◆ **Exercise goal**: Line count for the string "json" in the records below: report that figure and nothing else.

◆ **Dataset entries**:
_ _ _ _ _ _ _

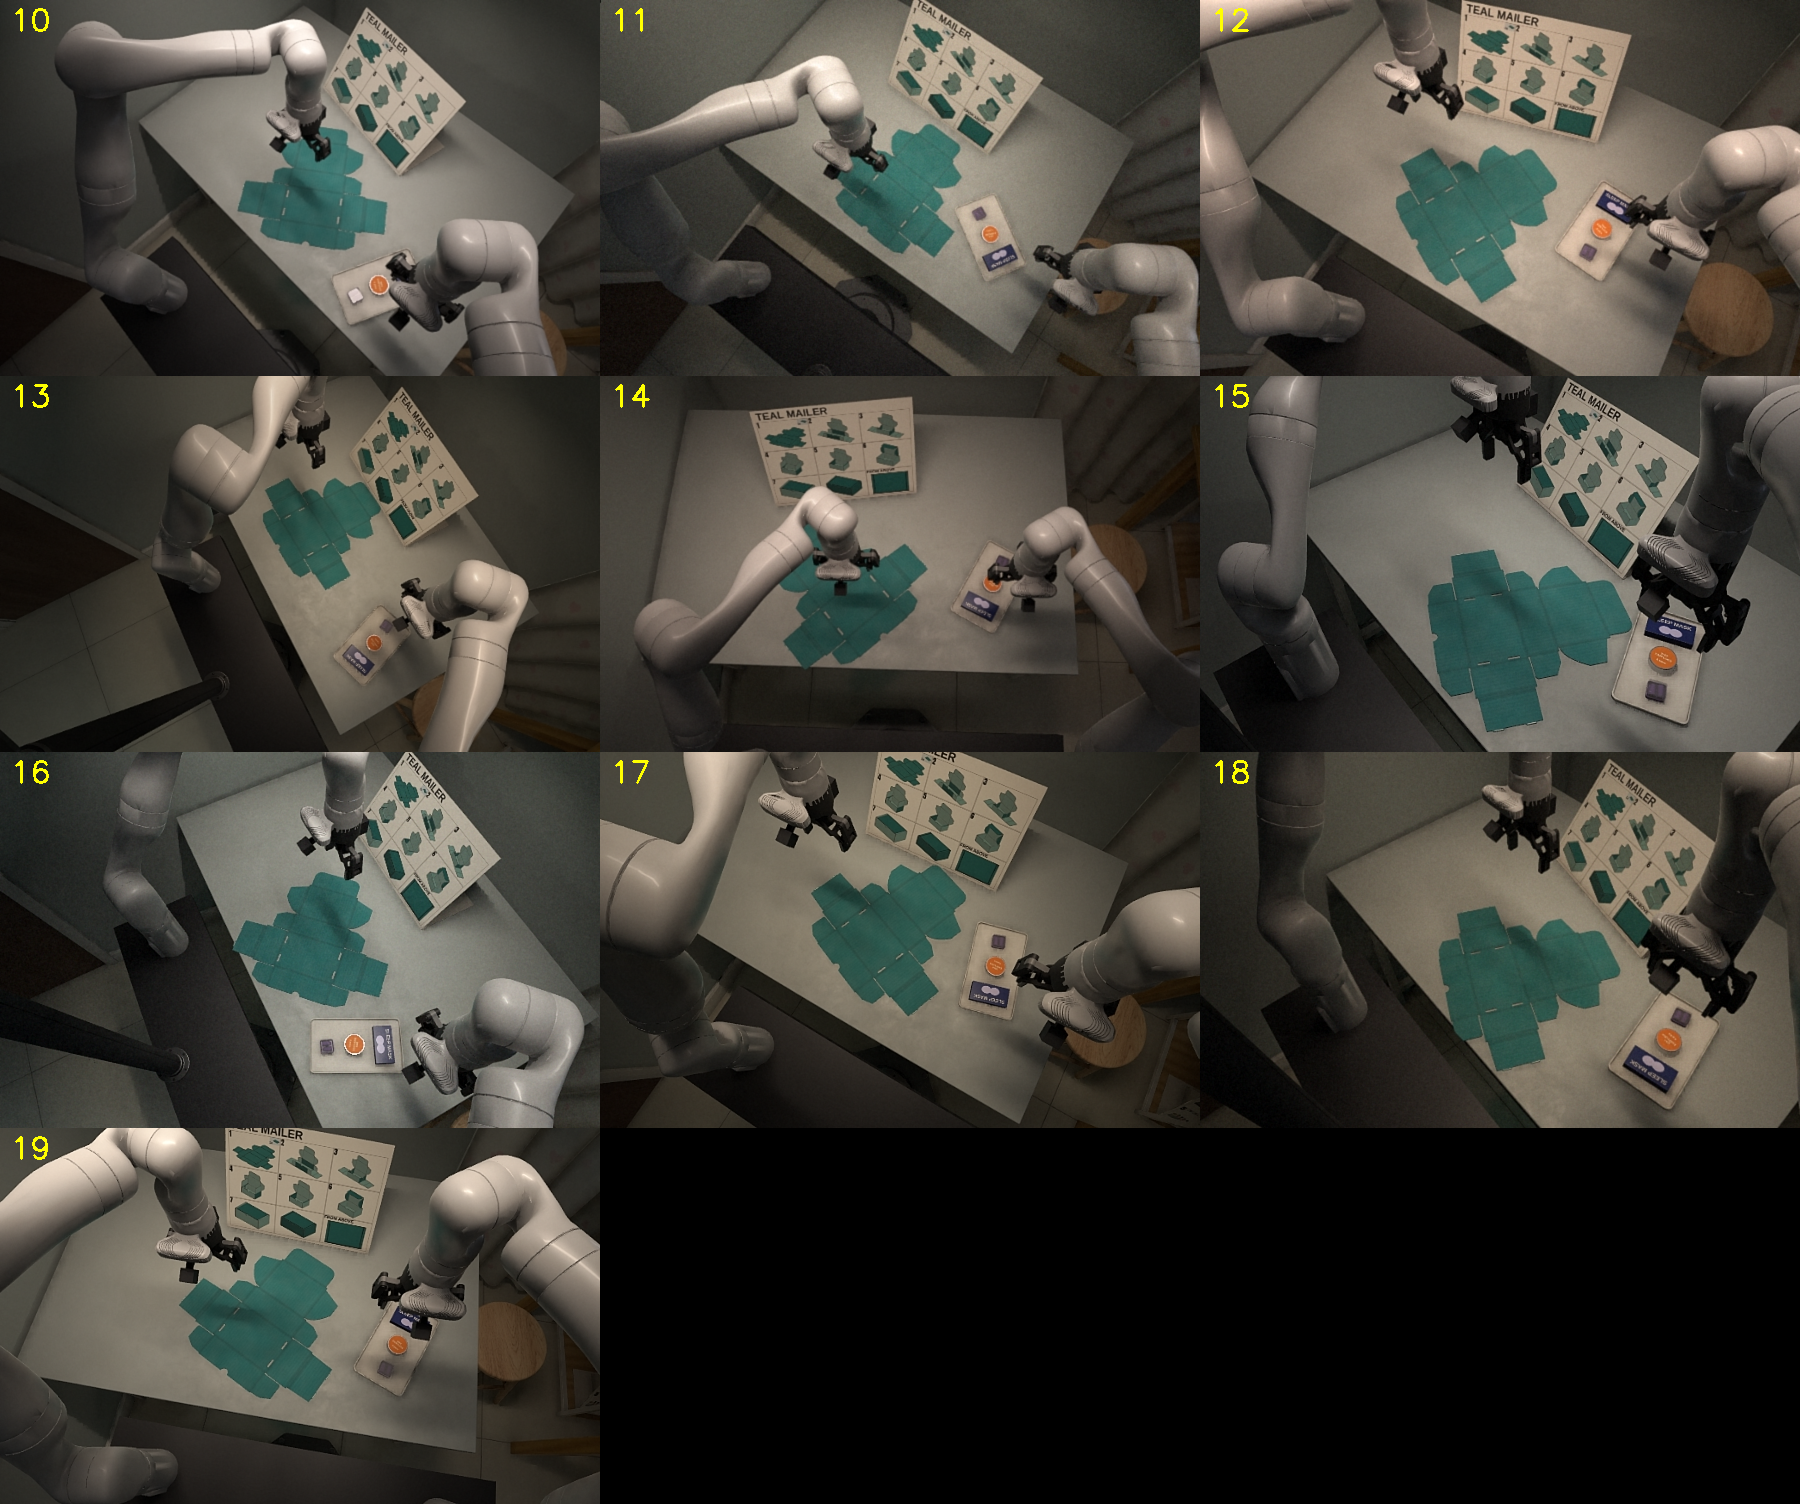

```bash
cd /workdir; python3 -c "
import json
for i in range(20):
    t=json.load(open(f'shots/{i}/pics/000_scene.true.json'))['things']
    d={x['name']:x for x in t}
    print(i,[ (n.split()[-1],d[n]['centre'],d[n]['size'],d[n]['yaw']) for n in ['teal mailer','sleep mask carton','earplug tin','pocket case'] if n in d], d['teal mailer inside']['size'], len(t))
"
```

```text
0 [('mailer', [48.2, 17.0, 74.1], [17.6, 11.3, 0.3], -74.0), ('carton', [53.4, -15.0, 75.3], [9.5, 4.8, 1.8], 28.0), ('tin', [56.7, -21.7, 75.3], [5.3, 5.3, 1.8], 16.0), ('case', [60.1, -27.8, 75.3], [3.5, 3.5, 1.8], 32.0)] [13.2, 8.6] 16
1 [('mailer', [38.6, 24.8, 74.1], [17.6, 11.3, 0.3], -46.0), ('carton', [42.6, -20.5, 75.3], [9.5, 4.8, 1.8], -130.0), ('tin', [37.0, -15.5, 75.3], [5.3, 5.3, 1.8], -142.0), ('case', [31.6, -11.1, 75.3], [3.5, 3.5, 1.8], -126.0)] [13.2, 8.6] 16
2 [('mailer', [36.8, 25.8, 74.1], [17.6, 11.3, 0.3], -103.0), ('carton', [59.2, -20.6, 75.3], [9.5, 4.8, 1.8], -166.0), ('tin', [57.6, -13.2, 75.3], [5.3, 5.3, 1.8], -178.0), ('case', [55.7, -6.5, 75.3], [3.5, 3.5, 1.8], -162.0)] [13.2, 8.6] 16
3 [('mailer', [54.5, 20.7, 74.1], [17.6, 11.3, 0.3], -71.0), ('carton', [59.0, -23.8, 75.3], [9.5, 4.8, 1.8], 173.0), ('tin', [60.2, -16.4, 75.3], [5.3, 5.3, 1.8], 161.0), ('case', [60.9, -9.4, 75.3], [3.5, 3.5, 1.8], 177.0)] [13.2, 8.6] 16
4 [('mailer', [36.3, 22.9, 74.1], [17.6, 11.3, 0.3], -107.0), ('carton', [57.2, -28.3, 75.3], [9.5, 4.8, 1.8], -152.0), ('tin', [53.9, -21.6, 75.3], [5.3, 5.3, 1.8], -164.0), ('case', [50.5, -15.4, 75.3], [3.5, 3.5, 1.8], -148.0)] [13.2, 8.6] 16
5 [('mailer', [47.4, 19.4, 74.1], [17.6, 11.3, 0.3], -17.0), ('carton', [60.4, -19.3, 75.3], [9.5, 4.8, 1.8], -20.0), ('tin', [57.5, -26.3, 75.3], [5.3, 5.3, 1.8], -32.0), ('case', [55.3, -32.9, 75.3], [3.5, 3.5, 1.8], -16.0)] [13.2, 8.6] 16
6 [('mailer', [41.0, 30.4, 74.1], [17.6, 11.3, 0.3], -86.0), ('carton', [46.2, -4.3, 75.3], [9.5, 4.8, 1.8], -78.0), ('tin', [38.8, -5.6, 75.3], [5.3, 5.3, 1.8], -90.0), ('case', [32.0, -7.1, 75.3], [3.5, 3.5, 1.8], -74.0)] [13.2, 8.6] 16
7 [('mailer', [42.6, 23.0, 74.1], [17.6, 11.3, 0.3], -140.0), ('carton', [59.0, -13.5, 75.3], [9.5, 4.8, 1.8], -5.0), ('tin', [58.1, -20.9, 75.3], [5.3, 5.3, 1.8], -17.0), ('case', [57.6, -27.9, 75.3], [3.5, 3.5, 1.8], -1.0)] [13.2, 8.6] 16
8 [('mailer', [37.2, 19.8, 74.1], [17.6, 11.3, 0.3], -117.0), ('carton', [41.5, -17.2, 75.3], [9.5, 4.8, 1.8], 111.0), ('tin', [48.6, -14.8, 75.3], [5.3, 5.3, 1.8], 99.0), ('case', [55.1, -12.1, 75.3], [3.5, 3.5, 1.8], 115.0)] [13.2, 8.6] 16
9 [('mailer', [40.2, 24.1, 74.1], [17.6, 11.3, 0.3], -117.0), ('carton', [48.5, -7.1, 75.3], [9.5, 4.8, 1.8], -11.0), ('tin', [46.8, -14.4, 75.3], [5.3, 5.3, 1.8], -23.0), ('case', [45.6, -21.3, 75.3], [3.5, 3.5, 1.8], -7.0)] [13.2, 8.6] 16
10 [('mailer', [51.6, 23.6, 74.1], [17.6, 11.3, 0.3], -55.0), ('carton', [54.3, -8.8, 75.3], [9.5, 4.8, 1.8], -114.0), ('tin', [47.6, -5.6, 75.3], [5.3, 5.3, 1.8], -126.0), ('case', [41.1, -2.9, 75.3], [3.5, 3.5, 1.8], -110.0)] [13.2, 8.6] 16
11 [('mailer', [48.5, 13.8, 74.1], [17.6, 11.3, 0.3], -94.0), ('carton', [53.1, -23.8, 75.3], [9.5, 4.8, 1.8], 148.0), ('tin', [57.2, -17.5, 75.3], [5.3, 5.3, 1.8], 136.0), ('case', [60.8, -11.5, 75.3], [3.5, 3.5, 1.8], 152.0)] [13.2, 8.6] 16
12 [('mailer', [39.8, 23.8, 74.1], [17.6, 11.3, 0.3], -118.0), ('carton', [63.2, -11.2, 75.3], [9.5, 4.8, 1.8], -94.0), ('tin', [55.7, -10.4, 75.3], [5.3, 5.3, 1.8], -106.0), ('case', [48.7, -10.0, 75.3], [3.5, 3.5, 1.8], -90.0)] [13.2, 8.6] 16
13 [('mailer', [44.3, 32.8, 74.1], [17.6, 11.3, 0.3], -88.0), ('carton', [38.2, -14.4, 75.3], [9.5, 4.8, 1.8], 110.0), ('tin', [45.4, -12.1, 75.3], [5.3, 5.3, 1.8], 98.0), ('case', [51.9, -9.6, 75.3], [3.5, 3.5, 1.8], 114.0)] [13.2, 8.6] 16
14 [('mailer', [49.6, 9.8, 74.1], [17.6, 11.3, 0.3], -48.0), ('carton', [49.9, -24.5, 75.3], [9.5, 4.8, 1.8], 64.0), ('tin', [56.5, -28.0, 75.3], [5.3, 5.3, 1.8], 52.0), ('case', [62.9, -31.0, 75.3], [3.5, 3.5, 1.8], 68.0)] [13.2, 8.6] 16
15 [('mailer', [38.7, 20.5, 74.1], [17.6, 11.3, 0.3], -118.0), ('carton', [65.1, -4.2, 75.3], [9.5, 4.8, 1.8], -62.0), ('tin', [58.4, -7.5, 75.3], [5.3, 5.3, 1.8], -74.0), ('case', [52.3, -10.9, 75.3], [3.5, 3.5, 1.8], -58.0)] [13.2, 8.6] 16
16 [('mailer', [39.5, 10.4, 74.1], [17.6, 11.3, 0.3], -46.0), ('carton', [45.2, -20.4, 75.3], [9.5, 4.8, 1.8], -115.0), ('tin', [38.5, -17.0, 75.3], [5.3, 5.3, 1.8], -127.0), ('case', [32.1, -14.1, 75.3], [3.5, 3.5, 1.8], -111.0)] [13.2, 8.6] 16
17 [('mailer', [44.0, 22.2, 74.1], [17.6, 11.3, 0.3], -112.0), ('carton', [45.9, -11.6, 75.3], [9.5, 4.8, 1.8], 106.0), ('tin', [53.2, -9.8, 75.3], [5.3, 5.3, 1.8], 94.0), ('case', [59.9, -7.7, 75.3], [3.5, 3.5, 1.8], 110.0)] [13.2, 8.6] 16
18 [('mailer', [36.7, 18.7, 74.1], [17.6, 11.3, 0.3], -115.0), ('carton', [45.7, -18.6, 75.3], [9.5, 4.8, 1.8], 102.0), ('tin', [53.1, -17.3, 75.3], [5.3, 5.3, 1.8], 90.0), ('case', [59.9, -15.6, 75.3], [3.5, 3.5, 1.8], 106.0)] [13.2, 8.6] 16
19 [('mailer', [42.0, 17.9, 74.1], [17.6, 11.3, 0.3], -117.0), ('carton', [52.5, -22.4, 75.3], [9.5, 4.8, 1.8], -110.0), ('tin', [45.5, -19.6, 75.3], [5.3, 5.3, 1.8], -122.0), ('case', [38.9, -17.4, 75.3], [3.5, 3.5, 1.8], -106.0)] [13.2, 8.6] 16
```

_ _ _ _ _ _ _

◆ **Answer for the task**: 2